Update: "European Space Agency mission managers for the Huygens probe confirm that data of the probe's descent to Saturn's moon Titan are being received." "The Huygens team ... hope to release first images later today." Great news!


2004 MN4

The Torino Impact Hazard Scale was created in 1995 to categorize near-Earth object impact hazards. Until last week, no object had been scored higher than a 1 (out of 10). The asteroid 2004 MN4 has been given a 4. NASA is reporting that there is a 1 in 37 (2.7 percent) chance that the 390-meter rock will hit the Earth on Friday 13 April 2029. More at Wikipedia.


Mars Rovers 50k images

Just before Halloween, the Mars Rovers silently passed the 50,000-image milestone. They have now sent back twice as many pictures as the three previous Mars missions combined. With another five months of their six month extension to go, they may be able to double that.


Upcoming Lunar Eclipse

There will be a total lunar eclipse next Wednesday, October 27 starting at 20:05 EDT. Totality will last between 22:23 and 23:44. (These times are for Naugatuck, CT. Use the lunar eclipse computer to calculate for your location).

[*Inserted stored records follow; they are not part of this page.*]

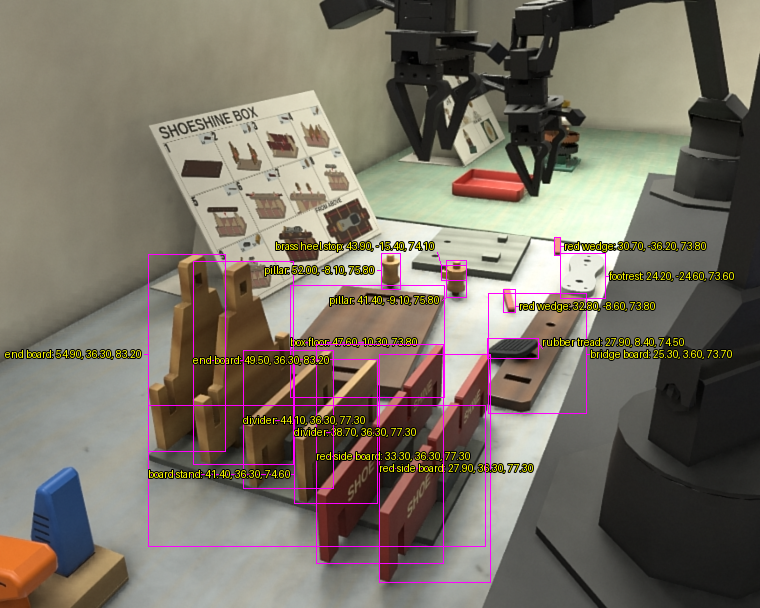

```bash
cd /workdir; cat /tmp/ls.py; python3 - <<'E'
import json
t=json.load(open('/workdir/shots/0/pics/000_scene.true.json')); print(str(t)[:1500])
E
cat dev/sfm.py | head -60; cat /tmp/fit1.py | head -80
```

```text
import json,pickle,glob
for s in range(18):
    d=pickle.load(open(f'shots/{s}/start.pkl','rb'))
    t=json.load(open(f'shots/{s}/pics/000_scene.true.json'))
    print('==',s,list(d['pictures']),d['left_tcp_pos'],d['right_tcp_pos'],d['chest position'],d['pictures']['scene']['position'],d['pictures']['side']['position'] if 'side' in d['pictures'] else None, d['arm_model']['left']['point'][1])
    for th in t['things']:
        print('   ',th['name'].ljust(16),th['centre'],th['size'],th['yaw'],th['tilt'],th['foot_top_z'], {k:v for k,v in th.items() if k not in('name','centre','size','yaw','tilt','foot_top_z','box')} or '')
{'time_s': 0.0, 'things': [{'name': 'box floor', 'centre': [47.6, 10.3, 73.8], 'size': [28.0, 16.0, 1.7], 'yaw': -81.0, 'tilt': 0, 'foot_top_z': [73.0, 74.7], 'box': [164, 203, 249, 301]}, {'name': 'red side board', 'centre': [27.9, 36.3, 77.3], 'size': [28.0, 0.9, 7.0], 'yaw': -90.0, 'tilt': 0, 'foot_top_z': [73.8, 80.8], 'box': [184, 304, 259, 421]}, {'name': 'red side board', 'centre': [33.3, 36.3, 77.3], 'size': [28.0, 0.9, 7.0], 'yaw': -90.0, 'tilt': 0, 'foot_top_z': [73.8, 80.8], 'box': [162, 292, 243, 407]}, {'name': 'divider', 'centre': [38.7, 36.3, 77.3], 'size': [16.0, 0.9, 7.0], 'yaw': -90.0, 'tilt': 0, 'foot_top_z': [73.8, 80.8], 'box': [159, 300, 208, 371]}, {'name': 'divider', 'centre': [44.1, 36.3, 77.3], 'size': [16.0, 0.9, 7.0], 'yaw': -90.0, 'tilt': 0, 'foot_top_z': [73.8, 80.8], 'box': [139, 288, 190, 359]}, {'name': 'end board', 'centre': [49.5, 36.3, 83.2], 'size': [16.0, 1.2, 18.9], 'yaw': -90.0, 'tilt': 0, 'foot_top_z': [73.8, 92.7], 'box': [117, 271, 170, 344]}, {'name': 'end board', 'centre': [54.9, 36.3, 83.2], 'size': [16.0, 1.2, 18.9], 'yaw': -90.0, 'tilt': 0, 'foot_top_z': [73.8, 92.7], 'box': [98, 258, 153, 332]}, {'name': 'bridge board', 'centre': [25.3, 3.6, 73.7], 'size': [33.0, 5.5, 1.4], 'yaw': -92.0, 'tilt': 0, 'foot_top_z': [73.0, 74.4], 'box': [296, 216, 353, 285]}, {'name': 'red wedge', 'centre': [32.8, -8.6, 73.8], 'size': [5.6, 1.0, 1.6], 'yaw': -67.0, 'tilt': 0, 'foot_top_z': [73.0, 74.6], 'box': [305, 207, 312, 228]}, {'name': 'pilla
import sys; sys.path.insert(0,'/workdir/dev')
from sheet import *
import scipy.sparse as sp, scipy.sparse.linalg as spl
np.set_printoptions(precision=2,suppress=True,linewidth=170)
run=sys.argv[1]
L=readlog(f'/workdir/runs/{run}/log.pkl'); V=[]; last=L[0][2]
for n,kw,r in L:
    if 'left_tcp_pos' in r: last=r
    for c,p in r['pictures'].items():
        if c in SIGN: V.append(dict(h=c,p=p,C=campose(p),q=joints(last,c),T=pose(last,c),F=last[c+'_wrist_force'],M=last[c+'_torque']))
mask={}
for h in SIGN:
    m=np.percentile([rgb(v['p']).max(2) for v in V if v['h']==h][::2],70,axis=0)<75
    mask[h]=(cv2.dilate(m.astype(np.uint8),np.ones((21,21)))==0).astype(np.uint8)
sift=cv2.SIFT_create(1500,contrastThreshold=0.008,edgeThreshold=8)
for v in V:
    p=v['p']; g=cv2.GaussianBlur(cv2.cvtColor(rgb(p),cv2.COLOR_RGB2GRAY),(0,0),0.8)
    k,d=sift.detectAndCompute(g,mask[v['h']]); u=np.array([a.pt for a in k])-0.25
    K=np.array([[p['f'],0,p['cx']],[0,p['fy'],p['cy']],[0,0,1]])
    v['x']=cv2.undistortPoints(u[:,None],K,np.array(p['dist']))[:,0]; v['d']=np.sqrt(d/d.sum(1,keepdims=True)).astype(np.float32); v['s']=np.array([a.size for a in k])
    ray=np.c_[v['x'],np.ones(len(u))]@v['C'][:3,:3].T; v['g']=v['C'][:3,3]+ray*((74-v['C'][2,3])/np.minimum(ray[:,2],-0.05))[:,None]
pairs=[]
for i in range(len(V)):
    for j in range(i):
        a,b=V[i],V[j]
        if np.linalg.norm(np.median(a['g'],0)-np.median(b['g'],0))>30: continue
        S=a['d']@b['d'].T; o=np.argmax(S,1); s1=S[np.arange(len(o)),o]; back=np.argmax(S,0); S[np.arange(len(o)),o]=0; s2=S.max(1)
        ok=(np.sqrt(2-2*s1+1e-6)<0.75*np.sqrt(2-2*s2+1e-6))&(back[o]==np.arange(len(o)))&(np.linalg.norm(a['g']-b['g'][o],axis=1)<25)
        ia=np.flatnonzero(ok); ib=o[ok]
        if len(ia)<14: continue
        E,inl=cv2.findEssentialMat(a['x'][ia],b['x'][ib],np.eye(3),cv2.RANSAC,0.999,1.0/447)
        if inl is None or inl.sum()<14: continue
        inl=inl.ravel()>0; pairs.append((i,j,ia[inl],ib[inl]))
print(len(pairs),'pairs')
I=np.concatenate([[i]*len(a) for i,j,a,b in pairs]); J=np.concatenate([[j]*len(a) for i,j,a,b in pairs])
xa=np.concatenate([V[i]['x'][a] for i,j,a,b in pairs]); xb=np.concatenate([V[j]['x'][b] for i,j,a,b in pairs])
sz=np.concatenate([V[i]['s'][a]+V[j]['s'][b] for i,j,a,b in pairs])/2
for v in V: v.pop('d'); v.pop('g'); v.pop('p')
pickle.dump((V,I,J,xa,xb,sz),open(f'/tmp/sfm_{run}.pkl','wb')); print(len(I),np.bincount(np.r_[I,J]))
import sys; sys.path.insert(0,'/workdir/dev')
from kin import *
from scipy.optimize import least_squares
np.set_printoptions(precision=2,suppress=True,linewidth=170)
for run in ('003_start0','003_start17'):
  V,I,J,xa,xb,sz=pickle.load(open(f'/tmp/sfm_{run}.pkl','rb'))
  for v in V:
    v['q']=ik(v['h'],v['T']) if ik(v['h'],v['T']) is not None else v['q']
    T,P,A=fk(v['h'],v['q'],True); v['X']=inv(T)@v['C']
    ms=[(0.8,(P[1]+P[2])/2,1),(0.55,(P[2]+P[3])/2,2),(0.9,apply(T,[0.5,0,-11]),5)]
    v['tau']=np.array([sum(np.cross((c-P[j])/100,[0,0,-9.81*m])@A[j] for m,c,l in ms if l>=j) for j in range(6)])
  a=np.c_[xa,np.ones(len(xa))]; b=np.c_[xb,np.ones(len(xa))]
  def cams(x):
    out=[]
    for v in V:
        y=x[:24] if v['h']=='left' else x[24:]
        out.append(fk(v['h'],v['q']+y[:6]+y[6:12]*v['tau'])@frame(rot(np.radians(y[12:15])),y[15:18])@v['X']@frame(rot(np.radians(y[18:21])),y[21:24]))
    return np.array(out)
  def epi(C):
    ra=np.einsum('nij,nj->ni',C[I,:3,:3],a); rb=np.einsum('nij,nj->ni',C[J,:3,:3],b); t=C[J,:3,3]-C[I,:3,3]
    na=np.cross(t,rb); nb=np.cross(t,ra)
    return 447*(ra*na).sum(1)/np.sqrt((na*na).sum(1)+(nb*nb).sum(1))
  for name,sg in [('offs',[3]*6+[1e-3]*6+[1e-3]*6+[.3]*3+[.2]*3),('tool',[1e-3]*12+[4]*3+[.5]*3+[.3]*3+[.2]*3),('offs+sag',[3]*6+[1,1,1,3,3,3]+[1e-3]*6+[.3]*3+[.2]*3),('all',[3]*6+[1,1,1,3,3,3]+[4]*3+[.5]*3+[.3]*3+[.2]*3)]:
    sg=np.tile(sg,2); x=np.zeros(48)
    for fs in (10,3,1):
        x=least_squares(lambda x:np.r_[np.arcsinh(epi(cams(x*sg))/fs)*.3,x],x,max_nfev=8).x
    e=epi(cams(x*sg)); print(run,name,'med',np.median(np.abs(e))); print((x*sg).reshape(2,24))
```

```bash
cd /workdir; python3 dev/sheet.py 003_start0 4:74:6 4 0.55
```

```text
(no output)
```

Chris, I’m depending on you to get some good photos.


Mars Rovers get another six months

Just after passing behind the Sun ("conjunction"), the twin Mars Rovers (Spirit and Opportunity) have received another six-month mission extension.


Milgram's Other Study

This is the most amazing thing I’ve read in weeks, about Stanley Milgram’s other study: ‘Excuse Me. May I Have Your Seat?'


Genesis

Three years ago, NASA launched the Genesis mission. The satellite spent more than 1000 days orbiting the sun, collecting particles that are part of the solar wind. By the time the return capsule enters the Earth’s atmosphere, it will be travelling twenty-five thousand miles per hour. Then it will be caught, in midair, by a helicopter.

All of this to bring less than a half of a milligram of stellar matter to the ground.

Update 09-08: The parachute (that I forgot to mention was supposed to open during reentry, before the probe was caught by the helicopter) failed to open, and the Genesis return capsule slammed into the ground. Breaking news stories on Google News.


Drinking Nitrogen

Once in a while, when trying to debunk an urban legend, we can all forget that sometimes they’re true and get a mouthful of liquid nitrogen. Or is it this story that’s the urban legend? (Hm, shades of The Rocket Car)


Periodic Table Table

I found this a while ago, but it makes a good Friday-afternoon goof-off link. The Wooden Periodic Table Table. Inspired by an Oliver Sacks book — Uncle Tungsten — and later visited by the same (and likely the only) world-famous neurologist. Some highlights: His Sodium party (watch the videos), the radioactive Fiestaware bowl, and Flourine storage.